Ms Hammer’s gallery is a former hairdressing salon in Cleveland Street, where she occupies the ground and basement floors of two adjacent buildings. Architect Teresa Ashton has been responsible for their reappointment. One of the two spaces will become a non-profit project room to be used by younger international artists for installations, performances, lectures and other activities. The commercial segment of the business will concentrate upon a programme of younger British artists and will be launched by an exhibition of photographs and drawings by Graham Gussin (22 March-27 April). Adam Chodzko has been confirmed as a second artist with whom she will be working. Art critic Andrew Renton, who is one of the selectors of the forthcoming Manifesta exhibition taking place in Rotterdam over the summer, will be curating a series of exhibitions for the gallery.
Lotta Hammer, 51-51a Cleveland Street, London, W1P 5PQ
Well done Chaps
Artist as curator? Step forward Jake Chapman who will be presenting “Some of my best friends are geniuses” (8 March-27 April) at Max Wigram’s Independent Art Space in Chelsea. Mr Wigram modestly describes himself as the event’s facilitator. “I clear up the problems and organise the finance”, he sighed. As the British Council’s Ann Gallagher will remember only too well from their midnight altercations in Venice last summer, when the artist ended up in the police station, problems have a habit of arising whenever Jake or Dinos, the Chapman brothers, are involved.

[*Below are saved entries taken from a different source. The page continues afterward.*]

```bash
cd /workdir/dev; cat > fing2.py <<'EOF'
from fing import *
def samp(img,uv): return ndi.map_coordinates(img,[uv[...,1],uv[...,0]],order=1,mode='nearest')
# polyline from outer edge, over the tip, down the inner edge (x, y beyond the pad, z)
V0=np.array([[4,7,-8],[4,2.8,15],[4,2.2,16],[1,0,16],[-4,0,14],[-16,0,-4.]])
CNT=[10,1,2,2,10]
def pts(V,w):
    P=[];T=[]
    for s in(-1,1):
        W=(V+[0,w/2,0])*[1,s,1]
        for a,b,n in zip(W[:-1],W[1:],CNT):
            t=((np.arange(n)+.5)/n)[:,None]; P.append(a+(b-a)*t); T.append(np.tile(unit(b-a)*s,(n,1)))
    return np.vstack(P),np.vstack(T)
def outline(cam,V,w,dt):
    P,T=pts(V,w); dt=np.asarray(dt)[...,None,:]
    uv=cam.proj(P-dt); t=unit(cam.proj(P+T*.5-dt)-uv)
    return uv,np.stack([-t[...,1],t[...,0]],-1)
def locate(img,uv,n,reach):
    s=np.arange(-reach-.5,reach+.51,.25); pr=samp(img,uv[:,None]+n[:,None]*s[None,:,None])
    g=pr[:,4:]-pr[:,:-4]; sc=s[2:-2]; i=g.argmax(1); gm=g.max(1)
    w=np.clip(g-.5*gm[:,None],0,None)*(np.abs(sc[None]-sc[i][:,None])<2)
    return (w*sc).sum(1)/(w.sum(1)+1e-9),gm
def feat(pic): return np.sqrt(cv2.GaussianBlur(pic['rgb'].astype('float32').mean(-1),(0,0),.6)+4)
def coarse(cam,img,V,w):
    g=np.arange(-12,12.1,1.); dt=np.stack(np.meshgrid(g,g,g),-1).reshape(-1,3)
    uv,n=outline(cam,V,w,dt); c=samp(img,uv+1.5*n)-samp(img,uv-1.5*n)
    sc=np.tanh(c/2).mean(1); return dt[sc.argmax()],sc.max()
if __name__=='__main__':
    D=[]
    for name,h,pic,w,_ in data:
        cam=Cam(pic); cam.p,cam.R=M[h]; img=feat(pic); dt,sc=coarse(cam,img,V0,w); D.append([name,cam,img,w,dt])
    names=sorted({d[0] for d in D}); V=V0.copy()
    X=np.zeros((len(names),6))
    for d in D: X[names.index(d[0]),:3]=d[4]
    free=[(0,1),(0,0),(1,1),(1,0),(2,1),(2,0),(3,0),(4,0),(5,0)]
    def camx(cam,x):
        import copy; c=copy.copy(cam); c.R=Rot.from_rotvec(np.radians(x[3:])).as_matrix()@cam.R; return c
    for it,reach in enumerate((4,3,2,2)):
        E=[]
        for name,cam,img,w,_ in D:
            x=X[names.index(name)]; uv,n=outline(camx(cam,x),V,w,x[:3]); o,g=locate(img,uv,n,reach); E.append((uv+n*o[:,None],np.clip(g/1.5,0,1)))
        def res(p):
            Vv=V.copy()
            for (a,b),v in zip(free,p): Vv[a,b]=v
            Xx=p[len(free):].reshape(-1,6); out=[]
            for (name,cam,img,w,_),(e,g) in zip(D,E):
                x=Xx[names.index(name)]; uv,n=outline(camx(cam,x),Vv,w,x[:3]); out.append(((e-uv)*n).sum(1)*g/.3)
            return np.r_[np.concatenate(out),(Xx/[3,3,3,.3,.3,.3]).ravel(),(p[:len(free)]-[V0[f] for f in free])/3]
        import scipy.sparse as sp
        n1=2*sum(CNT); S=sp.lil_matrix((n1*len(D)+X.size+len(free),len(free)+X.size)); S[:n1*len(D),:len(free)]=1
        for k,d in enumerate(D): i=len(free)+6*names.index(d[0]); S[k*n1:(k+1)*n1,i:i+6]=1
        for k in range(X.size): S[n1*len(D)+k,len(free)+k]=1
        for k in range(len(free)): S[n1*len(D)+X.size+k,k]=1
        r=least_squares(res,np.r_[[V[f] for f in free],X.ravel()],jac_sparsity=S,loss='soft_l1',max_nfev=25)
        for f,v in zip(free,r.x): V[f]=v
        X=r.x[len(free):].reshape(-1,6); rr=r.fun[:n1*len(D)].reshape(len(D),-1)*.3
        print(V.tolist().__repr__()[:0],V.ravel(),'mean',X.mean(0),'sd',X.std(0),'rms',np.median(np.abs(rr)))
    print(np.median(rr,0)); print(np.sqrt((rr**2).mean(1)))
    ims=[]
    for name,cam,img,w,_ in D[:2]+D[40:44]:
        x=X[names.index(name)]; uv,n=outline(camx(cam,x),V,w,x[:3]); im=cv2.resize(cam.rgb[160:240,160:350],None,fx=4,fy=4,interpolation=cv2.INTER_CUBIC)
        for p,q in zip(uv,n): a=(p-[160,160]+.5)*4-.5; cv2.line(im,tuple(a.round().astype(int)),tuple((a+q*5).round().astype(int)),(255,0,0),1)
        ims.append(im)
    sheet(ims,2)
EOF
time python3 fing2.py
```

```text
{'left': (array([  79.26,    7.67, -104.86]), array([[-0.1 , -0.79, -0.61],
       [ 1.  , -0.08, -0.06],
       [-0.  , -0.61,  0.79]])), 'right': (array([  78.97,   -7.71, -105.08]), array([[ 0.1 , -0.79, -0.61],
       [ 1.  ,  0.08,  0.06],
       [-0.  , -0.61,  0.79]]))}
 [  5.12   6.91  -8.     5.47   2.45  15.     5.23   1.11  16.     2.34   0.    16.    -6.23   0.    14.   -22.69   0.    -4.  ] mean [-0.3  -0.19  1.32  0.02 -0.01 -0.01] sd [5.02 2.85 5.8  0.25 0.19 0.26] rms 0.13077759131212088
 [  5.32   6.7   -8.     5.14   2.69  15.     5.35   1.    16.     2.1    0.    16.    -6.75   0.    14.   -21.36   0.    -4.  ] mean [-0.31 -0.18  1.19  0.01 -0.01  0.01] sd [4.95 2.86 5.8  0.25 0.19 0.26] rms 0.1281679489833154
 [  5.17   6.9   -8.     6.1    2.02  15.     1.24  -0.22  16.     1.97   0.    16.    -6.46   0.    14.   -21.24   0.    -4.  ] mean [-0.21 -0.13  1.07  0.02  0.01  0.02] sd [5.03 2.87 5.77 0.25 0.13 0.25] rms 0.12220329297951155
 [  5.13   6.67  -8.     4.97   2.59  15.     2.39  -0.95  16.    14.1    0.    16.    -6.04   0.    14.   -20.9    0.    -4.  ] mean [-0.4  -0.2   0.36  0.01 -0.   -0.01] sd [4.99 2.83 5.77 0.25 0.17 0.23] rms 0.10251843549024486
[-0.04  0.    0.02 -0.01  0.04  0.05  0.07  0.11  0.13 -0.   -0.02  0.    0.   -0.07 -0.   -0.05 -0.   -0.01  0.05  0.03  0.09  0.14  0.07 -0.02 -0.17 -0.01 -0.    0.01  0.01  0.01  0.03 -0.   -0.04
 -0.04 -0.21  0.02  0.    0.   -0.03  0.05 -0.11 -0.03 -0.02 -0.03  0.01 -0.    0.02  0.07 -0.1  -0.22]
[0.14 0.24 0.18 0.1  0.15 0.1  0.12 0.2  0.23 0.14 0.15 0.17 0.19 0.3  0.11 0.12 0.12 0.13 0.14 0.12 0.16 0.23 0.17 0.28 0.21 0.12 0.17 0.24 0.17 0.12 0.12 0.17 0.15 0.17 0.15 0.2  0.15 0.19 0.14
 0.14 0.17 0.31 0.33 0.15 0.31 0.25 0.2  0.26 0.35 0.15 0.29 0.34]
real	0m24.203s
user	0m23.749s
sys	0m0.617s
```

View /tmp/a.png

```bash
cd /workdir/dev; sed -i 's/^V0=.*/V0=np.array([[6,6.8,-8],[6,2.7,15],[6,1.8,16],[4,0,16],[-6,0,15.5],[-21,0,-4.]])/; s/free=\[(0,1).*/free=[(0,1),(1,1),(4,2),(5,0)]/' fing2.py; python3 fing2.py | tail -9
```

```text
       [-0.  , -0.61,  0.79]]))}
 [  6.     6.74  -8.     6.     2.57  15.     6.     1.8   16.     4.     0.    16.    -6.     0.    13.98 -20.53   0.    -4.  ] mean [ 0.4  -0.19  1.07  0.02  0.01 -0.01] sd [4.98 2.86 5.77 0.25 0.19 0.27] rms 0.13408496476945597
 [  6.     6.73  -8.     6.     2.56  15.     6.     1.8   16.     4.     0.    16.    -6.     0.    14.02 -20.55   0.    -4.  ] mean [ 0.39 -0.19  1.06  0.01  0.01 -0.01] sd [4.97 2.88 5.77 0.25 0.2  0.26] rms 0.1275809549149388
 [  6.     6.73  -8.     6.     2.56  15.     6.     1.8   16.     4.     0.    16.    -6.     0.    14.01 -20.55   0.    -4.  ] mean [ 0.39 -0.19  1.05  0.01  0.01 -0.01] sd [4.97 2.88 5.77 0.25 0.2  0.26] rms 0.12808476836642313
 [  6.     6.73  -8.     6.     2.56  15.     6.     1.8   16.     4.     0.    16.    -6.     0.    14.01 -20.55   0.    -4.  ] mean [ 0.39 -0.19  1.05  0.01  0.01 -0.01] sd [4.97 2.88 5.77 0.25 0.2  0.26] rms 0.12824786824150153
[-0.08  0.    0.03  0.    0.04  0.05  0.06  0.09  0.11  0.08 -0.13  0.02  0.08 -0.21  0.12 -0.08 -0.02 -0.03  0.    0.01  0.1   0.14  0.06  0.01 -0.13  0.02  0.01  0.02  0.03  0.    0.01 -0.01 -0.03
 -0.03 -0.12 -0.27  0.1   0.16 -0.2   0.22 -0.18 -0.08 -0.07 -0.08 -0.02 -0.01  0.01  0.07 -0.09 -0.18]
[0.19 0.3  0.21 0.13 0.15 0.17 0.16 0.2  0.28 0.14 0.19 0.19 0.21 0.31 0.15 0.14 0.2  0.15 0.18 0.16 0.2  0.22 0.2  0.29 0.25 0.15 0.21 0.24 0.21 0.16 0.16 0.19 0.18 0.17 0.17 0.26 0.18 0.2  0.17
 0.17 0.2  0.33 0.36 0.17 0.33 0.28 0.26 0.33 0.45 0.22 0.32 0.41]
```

The friends of the exhibition are Gavin Brown, the brothers’ dealer in New York, David Falconer, Russell Haswell, Tim Sheward, Sam Taylor-Wood, James White and sister Gaby Chapman. Jake and Dinos will be showing a new permutation on their “Siamese Twin” theme.
“I’m making an analogy between hyper-nepotism and genius”, Jake explained on his mobile telephone as he waited for his lunch, adding that “geniuses are a bit dodgy”.
Knot a stitch in time
Jake Chapman’s exhibition celebrates the second anniversary of the Independent Art Space which Max Wigram opened at 23a Smith Street, just off the King’s Road, in February 1994. Over that period, he has supervised eight exhibitions and a series of projects of more modest scale, but still found time to pursue his career as an artist. At the Smart Show in Stockholm (7-10 March) he will be presenting a new version of “Routine for Life: James Bond’s Towel”, a performance in which he is obliged to wrap a towel around his loins. Maureen Paley previewed the video and related photographs of this performance in 1993. “Not a stitch” was Mr Wigram’s confident reply to The Art Newspaper’s enquiry of what he wore beneath the towel, but his legions of gorgeous and adoring admirers will be disappointed by his qualification to that assertion. “It’s the best way to tie your towel, you can play tennis and it won’t slip off”.
Max will be presenting “Mona Looser” at Thomas Nordanstad’s gallery in New York (25 May-20 June), and is planning a spectacular three-day event to take place at the ICA in October. Polished boots and riding crops obligatory, we presume.